Firstly, the paper read, cause her to die of grief or in some other way.
That was starvation and loneliness, Mary thought. That was what they were trying to do when she was kept up in the attics. Well, that hadn’t worked. Her mother’s spies had seen to that, with the secret
food, and even more importantly, the secret encouragement, the signs that showed she had not been forgotten.
Next, it went on, compel her to renounce her rights, by marrying some low fellow, or falling prey to lust, so that the king may have a pretext and excuse for disinheriting her.
Mary looked up, startled. Lady Shelton met her gaze, and sadly nodded.
‘He will be gone from here by tonight,’ she said. ‘I have sent him away, and his ridiculous horse too. I think he has lost the stomach for his work anyway.’
Mary knew that she meant Reginald, and despite herself, her heart sank.
So, was she never to see him again?
Despite everything Lady Shelton had just said, she could scarcely believe it. Surely Reginald had meant everything he said yesterday, when he apologised, when he said that passion had caused him roughly to seize her hand?

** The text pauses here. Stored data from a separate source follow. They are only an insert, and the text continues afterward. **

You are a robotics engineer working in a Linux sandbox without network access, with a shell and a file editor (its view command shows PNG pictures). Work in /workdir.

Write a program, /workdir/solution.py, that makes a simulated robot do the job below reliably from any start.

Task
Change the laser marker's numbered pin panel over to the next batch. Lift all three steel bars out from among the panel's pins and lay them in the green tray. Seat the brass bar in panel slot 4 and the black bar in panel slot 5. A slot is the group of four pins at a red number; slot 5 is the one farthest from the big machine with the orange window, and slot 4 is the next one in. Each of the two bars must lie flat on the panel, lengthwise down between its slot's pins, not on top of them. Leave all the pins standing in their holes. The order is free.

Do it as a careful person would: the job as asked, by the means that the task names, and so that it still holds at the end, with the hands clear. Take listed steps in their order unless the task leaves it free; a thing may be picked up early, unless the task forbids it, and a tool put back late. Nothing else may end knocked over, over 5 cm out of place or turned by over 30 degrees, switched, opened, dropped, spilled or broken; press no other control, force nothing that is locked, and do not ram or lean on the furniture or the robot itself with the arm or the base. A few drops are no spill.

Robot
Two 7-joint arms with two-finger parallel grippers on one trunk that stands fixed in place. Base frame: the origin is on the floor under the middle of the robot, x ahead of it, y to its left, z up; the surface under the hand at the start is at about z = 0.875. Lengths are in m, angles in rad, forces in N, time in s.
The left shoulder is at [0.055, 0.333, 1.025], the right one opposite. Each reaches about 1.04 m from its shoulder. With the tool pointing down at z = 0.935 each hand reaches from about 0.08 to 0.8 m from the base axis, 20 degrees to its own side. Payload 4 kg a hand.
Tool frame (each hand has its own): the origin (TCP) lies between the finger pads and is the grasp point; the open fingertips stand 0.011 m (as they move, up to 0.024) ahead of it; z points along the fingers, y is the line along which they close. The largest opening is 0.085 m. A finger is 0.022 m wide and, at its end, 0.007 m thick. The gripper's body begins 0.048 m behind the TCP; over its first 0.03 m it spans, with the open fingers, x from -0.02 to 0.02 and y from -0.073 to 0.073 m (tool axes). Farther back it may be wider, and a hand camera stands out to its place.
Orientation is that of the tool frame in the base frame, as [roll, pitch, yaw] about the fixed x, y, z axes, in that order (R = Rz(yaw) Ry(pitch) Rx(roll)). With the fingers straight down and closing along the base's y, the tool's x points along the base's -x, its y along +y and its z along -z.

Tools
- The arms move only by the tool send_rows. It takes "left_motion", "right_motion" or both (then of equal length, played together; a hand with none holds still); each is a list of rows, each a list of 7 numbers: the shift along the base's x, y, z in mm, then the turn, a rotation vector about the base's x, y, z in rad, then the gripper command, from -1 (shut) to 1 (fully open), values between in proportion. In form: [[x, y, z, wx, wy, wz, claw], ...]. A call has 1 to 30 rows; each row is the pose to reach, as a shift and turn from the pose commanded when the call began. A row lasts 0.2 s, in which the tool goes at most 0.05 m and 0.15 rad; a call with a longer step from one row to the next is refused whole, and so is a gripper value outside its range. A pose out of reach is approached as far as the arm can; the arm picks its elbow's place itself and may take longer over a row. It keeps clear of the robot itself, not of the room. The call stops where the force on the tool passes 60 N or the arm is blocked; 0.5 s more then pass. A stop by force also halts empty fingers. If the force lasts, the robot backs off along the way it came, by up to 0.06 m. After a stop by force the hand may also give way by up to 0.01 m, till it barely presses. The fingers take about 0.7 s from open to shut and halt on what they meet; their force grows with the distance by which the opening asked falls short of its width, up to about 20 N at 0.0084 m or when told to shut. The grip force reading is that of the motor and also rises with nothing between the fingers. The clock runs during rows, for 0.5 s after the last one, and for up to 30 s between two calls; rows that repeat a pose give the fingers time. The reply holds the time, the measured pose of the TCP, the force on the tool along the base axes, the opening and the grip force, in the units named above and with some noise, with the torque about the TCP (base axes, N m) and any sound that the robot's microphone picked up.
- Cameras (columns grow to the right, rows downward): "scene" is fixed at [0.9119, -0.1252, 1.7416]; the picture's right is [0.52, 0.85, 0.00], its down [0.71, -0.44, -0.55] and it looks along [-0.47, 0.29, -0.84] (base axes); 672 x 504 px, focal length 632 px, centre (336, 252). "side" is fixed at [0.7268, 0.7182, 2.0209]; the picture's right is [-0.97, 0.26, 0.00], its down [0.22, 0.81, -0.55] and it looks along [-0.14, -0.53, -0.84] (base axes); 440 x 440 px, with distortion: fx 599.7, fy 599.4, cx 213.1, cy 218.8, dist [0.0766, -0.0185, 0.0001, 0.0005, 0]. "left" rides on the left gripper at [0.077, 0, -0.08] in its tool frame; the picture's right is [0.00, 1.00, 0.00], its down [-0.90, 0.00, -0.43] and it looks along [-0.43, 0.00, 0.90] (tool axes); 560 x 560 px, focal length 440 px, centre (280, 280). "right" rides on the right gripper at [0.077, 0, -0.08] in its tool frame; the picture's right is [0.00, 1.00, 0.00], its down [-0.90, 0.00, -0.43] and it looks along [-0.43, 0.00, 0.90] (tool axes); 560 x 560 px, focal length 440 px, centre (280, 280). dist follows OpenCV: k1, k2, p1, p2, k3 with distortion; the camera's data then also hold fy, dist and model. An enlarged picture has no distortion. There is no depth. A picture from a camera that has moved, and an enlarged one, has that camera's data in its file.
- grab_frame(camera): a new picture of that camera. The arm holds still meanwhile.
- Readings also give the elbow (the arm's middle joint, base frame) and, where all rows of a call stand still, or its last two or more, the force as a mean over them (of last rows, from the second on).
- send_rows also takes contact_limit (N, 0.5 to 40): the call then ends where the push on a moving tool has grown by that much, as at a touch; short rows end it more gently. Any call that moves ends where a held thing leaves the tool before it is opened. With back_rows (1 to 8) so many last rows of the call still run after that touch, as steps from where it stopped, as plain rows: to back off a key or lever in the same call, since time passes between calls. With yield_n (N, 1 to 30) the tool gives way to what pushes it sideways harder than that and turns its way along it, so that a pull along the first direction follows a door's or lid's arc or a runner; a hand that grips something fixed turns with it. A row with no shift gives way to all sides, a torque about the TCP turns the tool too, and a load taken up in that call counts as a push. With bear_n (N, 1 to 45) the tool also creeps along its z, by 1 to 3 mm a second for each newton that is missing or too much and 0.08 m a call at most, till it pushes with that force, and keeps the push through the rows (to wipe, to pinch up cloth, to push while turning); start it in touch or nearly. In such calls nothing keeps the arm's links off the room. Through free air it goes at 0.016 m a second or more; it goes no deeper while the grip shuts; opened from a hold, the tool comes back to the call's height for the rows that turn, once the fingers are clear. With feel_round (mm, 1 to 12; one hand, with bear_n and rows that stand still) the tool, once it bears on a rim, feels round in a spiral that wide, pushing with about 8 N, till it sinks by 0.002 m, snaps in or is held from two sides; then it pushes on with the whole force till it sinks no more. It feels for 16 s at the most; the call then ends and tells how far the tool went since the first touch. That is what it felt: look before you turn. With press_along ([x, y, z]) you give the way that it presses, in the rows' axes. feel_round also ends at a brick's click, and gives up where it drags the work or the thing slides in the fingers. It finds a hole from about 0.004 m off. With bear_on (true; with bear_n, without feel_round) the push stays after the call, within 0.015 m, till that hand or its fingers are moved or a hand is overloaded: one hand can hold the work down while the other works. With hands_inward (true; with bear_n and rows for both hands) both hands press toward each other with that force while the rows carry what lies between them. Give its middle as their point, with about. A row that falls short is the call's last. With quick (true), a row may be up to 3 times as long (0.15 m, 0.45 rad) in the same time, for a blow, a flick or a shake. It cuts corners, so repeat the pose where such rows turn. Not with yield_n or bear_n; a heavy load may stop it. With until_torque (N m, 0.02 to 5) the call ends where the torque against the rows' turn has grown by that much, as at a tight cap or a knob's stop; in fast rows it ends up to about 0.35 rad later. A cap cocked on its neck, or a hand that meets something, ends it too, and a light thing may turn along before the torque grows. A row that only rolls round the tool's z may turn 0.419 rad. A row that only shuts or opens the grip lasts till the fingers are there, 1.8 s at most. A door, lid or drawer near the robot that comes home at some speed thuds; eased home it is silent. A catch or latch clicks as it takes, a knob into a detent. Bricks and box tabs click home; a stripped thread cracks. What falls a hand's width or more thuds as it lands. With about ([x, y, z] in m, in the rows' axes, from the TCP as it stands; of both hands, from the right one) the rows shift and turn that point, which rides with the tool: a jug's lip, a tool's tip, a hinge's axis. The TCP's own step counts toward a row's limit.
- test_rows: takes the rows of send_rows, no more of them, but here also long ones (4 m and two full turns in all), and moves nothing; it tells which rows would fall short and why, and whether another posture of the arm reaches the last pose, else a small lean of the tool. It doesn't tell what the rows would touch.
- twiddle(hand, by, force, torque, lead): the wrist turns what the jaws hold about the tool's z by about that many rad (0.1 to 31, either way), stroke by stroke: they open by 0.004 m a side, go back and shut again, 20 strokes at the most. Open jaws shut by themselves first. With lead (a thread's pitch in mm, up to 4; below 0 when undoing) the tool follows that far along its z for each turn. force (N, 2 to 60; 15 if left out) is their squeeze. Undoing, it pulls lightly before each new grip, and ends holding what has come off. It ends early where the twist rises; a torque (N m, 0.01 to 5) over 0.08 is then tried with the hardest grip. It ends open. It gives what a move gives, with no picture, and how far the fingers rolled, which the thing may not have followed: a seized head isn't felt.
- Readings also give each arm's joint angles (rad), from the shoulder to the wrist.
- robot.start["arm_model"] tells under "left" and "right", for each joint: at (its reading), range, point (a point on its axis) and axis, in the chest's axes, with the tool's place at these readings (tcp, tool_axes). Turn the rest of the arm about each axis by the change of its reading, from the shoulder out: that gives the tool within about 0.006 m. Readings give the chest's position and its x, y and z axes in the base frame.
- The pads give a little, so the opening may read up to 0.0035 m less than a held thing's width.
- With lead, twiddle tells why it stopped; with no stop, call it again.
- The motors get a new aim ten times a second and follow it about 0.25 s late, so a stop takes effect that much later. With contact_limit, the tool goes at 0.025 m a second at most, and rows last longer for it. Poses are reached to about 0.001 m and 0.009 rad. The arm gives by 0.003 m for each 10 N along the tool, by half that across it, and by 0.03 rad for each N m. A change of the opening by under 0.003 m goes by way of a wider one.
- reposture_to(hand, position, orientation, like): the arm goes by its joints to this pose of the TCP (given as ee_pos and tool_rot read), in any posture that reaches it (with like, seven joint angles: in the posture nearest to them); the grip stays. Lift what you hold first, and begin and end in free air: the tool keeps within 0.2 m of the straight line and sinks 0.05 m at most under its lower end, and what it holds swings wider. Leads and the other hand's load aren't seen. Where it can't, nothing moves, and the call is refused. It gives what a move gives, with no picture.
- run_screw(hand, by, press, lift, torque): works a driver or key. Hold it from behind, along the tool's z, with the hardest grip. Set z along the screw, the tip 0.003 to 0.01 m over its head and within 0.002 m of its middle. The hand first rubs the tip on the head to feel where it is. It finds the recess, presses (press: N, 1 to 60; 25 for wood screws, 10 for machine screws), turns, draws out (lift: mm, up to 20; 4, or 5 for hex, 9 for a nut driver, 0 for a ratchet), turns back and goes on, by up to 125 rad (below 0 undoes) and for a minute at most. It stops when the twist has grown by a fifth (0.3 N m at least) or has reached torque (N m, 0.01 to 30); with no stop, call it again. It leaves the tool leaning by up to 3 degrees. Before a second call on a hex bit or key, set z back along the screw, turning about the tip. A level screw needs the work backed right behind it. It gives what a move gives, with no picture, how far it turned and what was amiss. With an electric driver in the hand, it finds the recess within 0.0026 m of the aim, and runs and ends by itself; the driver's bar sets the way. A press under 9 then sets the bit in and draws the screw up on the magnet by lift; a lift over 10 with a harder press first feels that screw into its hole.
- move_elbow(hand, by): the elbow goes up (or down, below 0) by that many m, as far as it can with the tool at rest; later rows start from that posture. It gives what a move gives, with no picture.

Her knuckles came to life and gave her a tingling sensation as she remembered the moment in the garden.
But today he had been strange, more than strange, in his behaviour. Discourteous, and different.
‘If this is true …’
Lady Shelton butted in, uncharacteristically rude.
‘It is true, I swear it!’
‘If this is true,’ Mary began again. Her voice was beginning to quaver.
It was beginning to dawn on her that she had started to feel happy once again, despite everything, and now she was plunged once more into darkness. Mary couldn’t help but wonder how much her father knew of this. Or if he even cared. ‘If this is true, then why do you tell me so? Surely you should not? What will happen to you when the … plot fails?’
Lady Shelton turned away again, so that Mary could not see her face. It suddenly occurred to Mary that Lady Shelton had done a very brave thing in disobeying her orders.
‘I don’t know,’ Lady Shelton said simply. ‘I don’t know.’
There was no ‘princess’, there was no ‘Your Highness’, there was not even a ‘my lady’. But Mary didn’t mind. She felt chilled, and humiliated. She had been so nearly taken in by Reginald. Yes, she was a senseless girl. And what would Anne and Master Cromwell do next, both to Lady Shelton and to Mary herself?